Notre époque est aux investissements. La somme totale des investissements russes dans l’économie turque est évaluée à 4 milliards de dollars (données de 2009), celle des investissements directs turcs en Russie dépasse 5 milliards de dollars. Il faut s’attendre à l’accélération de ce domaine de coopération.

 

Enfin, il convient de mentionner la coopération entre les Universités, les Musées, les musiciens, les écrivains et les éditeurs. Ce n’est pas une bagatelle, sans cette « force tranquille », quelque chose manquerait certainement dans les rapports entre les deux pays.

 

Tout ce qui se produit peut être tout de même considéré comme un phénomène, parce que la Russie n’a mené avec aucun autre pays du monde autant de guerres qu’avec la Turquie. Ces guerres avaient commencé au XVIIème siècle et s’étaient poursuivies durant tout le XVIIIème siècle avec de petites trêves. A la fin de ce même siècle, l’impératrice Catherine envisageait sérieusement de créer un « empire grec » avec la capitale à Istanbul qui devait être dirigé par le fils de l’impératrice. Au siècle suivant, les troupes russes avaient failli prendre Istanbul. L’idée de prédilection des nationalistes russes de « prendre Constantinople » ne s’était éteinte qu’en 1917 lorsque l’engouement pour celle-ci valut la démission au ministre des Affaires étrangères Milioukov. C’est à partir de la même époque, plus précisément, à partir du Traité d’amitié et de fraternité du 16 mars 1921, qu’avait débuté une coopération différente entre les deux pays.

 

En ce moment, nous sommes en présence d’un autre phénomène né de notre amitié : la statistique des mariages mixtes russo-turcs.
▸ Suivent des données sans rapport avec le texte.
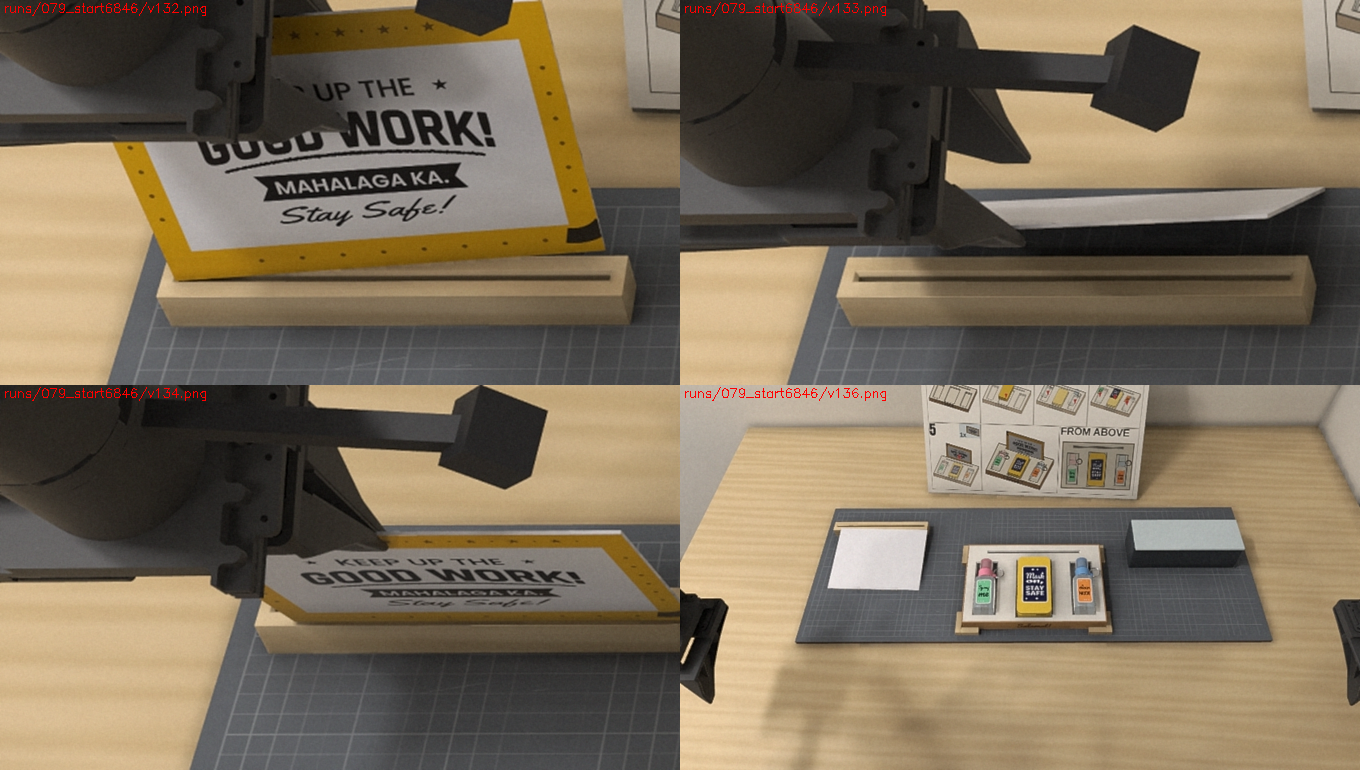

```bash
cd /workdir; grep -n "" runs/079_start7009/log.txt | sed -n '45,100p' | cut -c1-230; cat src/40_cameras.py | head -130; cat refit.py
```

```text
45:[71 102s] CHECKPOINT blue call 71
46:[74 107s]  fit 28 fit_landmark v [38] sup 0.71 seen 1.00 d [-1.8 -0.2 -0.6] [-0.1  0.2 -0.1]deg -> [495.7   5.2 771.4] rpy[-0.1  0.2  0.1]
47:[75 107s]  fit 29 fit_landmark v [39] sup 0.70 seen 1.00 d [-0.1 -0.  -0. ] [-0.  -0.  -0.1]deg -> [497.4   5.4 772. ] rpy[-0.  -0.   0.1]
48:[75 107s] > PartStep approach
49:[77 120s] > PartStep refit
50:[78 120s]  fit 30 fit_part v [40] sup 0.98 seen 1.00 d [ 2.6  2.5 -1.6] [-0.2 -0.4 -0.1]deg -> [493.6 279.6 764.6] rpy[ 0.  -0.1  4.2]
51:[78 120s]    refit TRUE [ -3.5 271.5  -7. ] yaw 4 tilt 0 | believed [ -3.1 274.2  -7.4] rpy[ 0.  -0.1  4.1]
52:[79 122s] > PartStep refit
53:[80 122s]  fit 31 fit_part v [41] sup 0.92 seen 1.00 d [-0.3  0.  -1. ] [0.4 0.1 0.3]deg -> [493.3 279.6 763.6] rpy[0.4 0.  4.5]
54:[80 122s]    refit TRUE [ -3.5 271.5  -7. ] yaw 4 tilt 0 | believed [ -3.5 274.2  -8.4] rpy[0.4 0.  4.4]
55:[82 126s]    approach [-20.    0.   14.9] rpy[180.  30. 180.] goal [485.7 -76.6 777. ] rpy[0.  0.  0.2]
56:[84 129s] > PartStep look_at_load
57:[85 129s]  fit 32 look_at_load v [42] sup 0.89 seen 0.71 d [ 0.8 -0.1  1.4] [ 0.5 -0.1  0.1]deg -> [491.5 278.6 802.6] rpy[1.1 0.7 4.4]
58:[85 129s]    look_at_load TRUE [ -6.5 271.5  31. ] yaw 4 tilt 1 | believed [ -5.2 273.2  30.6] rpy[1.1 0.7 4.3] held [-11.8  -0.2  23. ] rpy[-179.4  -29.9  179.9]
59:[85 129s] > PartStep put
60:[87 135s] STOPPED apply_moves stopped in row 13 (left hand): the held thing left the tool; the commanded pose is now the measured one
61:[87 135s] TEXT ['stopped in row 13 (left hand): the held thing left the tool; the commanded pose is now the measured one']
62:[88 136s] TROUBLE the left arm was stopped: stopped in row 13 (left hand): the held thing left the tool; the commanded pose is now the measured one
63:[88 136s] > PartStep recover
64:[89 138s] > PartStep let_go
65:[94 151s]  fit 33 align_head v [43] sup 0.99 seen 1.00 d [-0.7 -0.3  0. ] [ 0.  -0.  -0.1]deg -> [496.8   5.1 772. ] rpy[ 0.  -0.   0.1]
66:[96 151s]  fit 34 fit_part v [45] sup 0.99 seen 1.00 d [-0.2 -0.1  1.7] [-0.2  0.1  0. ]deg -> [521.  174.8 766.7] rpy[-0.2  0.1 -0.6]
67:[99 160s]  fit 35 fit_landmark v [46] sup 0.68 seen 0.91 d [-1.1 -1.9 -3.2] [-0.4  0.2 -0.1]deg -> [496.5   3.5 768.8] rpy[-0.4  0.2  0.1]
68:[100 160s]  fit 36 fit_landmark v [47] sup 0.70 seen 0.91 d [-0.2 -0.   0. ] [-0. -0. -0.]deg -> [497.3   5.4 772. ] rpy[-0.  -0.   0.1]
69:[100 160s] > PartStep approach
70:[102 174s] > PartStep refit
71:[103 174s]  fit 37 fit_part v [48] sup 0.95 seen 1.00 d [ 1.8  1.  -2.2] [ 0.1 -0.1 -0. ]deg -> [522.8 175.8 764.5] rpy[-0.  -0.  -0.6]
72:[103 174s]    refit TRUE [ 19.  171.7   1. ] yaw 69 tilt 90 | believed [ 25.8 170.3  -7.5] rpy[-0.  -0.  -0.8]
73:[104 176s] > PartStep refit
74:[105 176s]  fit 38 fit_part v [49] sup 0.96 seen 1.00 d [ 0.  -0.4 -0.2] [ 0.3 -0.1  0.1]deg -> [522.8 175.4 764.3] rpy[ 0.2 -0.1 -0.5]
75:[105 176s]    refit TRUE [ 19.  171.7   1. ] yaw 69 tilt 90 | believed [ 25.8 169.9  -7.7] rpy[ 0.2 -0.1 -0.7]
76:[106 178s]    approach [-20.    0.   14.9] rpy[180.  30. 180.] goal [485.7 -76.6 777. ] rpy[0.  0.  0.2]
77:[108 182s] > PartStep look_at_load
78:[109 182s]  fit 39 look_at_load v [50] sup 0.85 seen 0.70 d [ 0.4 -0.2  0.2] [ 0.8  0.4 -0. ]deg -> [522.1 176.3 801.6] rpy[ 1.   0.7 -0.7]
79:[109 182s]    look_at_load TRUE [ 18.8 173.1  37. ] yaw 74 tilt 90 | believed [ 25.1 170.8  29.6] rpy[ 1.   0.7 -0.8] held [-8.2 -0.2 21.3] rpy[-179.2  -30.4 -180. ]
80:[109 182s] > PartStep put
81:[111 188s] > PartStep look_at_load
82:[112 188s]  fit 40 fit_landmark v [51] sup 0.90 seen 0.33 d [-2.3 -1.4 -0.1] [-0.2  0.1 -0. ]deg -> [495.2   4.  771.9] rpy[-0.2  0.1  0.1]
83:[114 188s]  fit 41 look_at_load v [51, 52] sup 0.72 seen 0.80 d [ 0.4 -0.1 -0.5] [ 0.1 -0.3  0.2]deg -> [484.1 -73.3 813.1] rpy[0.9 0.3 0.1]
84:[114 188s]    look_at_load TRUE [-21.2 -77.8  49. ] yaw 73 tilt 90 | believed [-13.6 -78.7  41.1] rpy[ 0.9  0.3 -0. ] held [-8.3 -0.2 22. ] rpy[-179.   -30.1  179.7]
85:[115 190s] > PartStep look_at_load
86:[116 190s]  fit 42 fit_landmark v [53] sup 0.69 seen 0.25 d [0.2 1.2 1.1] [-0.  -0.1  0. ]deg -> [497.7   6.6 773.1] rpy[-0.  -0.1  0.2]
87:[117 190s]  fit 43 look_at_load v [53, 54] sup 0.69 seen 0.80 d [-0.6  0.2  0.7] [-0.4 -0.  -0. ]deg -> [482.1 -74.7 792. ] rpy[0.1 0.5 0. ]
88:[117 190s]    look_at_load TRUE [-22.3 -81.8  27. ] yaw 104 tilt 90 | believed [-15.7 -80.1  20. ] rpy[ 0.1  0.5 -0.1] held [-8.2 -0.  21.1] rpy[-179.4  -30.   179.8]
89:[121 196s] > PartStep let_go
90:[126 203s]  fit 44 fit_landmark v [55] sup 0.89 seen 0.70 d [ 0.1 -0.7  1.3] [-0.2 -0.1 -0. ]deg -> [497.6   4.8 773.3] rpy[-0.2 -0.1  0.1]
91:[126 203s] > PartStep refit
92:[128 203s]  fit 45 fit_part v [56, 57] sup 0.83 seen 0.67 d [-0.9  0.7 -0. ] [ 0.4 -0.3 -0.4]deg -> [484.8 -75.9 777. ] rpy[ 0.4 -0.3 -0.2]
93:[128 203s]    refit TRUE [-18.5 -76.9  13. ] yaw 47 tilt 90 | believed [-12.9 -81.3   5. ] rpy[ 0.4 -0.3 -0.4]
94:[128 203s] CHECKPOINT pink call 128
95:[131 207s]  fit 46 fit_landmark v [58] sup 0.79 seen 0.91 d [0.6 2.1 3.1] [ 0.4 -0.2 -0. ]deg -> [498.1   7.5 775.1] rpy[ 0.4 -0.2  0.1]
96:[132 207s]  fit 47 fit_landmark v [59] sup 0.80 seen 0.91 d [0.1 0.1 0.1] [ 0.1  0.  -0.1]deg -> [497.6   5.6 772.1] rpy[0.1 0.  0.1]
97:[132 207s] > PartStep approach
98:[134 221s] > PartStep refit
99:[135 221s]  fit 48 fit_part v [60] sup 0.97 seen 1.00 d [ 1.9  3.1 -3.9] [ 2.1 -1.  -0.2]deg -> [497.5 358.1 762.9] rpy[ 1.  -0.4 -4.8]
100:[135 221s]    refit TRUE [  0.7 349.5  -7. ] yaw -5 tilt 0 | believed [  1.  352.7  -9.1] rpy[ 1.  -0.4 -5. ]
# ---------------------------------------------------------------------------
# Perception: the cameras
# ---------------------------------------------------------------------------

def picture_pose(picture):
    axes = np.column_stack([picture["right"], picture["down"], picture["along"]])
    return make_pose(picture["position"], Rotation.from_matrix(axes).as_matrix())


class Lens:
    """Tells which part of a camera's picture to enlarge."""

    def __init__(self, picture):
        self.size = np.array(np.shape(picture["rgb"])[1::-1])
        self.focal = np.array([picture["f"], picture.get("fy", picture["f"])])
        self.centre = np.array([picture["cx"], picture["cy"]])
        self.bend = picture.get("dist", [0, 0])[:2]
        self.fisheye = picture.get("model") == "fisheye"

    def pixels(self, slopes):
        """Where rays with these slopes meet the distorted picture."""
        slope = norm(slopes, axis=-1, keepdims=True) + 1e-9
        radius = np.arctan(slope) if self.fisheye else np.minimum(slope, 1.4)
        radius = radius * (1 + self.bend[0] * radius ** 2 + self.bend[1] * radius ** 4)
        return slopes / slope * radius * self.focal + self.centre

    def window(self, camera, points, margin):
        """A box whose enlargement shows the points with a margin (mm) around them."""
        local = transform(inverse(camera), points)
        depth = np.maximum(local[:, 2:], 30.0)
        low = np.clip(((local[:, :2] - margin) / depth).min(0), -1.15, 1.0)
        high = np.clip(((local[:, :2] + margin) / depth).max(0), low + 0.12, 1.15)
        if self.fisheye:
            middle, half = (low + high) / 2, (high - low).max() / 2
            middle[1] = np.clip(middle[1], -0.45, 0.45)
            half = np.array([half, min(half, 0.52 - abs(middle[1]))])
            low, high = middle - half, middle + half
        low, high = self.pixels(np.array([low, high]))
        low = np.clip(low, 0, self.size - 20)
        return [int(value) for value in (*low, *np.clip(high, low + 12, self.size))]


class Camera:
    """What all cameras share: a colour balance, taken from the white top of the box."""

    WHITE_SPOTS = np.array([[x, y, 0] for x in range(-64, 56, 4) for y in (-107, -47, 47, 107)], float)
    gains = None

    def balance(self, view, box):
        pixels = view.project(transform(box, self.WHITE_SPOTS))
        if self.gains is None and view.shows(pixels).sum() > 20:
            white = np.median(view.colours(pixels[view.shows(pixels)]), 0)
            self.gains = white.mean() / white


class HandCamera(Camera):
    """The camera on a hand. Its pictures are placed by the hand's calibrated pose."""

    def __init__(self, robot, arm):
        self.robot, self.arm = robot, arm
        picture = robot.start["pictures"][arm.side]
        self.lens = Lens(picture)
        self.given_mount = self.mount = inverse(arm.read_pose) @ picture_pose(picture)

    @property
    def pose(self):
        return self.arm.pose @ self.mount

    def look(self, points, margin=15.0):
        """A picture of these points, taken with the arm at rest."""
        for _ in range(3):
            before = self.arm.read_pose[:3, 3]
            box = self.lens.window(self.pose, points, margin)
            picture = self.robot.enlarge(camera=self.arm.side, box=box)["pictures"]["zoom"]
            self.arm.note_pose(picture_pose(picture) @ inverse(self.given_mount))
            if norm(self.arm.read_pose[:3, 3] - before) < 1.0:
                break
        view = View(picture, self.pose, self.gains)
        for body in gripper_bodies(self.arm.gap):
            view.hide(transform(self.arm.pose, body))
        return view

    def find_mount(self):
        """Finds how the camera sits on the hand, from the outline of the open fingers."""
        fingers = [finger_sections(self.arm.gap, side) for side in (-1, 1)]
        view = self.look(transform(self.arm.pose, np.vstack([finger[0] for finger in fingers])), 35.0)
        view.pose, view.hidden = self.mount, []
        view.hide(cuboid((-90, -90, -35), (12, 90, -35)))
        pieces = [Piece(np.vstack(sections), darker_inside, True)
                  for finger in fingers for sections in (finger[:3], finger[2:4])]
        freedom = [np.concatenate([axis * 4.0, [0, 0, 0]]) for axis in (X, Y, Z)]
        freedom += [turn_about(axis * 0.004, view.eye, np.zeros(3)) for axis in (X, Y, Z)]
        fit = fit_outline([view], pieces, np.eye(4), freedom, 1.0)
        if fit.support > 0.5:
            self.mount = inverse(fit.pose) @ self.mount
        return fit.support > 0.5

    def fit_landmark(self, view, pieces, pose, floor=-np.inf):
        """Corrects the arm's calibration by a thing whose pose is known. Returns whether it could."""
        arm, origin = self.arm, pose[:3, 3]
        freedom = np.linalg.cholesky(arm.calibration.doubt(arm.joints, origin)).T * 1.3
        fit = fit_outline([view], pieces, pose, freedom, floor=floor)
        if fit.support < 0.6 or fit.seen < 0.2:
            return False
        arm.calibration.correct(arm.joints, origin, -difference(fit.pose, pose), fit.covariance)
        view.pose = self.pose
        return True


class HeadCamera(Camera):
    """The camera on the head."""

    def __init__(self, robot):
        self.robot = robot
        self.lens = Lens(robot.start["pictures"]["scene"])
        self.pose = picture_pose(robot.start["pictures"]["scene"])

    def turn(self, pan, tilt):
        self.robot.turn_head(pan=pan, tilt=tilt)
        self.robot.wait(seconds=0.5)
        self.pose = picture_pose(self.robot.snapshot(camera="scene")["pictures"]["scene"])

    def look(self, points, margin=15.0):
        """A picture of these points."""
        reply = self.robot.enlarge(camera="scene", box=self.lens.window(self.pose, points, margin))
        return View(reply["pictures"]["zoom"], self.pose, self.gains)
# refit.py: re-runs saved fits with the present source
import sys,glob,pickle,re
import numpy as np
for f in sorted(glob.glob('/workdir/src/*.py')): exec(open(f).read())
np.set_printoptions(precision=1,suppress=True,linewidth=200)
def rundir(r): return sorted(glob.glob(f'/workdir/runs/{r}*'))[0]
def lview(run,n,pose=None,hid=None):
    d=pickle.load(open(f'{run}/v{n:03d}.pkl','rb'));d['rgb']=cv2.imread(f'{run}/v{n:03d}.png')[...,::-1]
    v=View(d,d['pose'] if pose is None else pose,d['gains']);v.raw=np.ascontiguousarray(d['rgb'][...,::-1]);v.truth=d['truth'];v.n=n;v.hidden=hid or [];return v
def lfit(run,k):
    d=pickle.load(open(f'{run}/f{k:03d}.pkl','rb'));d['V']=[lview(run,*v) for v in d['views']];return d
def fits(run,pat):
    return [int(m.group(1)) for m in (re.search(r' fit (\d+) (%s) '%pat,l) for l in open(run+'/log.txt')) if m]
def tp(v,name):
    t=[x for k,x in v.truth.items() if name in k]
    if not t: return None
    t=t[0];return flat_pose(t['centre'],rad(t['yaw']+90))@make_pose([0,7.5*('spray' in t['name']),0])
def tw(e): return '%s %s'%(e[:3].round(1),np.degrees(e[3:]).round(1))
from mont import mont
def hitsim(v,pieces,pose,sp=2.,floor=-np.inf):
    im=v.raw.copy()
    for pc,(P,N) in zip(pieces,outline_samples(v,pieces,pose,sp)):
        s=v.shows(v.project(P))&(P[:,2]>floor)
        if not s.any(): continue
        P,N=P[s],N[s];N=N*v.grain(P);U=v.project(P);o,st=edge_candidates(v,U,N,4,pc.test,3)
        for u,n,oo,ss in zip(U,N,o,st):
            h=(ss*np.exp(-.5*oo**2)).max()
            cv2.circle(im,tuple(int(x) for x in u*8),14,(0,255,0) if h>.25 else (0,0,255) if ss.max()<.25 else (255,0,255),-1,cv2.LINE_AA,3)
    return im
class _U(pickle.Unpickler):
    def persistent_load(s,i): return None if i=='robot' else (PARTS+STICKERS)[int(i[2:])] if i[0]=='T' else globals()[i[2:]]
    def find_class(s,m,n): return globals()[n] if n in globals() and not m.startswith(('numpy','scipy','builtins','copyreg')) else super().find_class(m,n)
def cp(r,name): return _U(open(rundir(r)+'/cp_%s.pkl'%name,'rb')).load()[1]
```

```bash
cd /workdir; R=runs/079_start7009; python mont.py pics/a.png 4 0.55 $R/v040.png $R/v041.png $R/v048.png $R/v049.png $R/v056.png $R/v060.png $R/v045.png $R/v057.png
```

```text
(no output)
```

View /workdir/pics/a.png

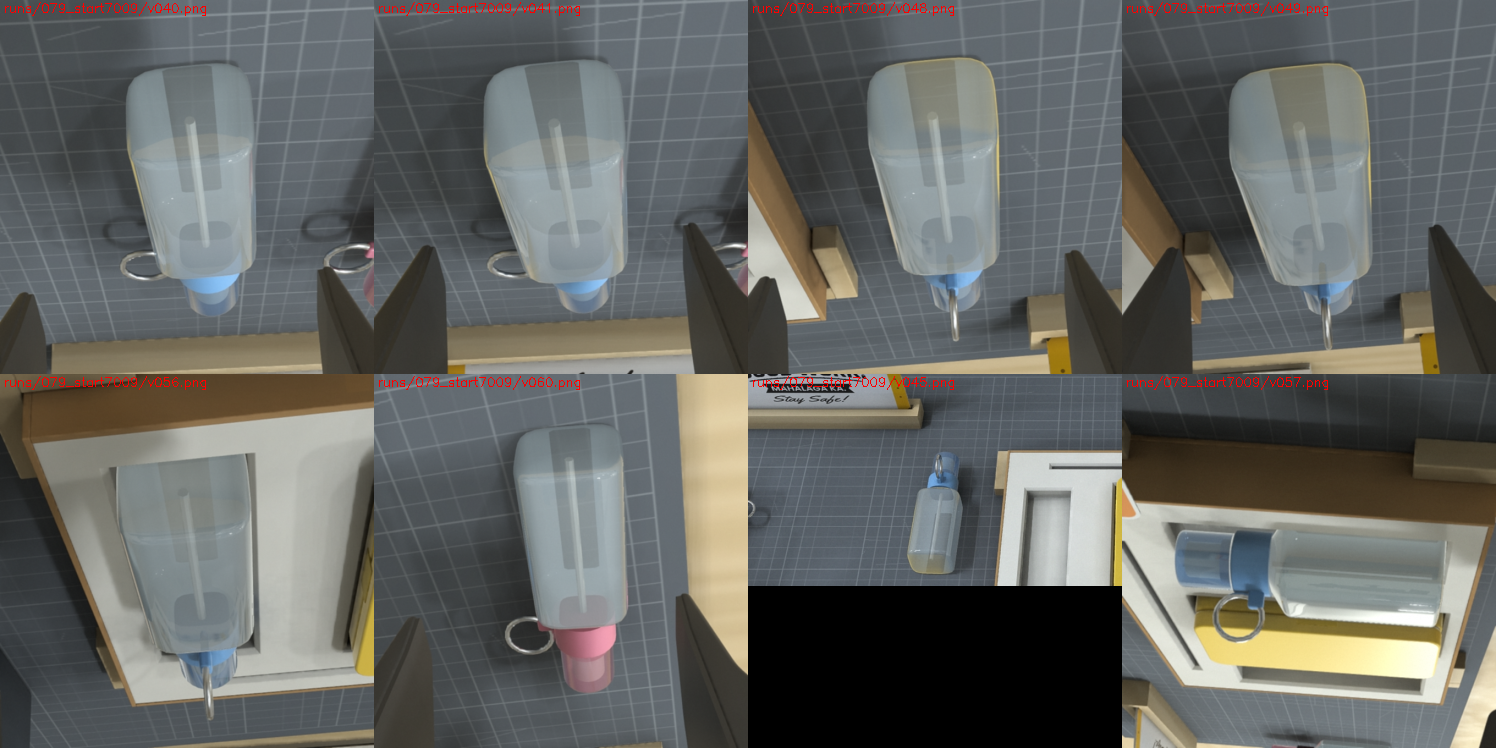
Il y a quelques années, la Turquie menait une compétition avec le Kazakhstan pour la première place sur ce plan, ensuite venaient les mariages entre les Russes et les Allemands. Étudier de nouvelles tendances dans ce domaine attrayant est certainement une tâche intéressante pour les sociologues et les ethnologues.

 

Ce texte n’engage que la responsabilité de l’auteur.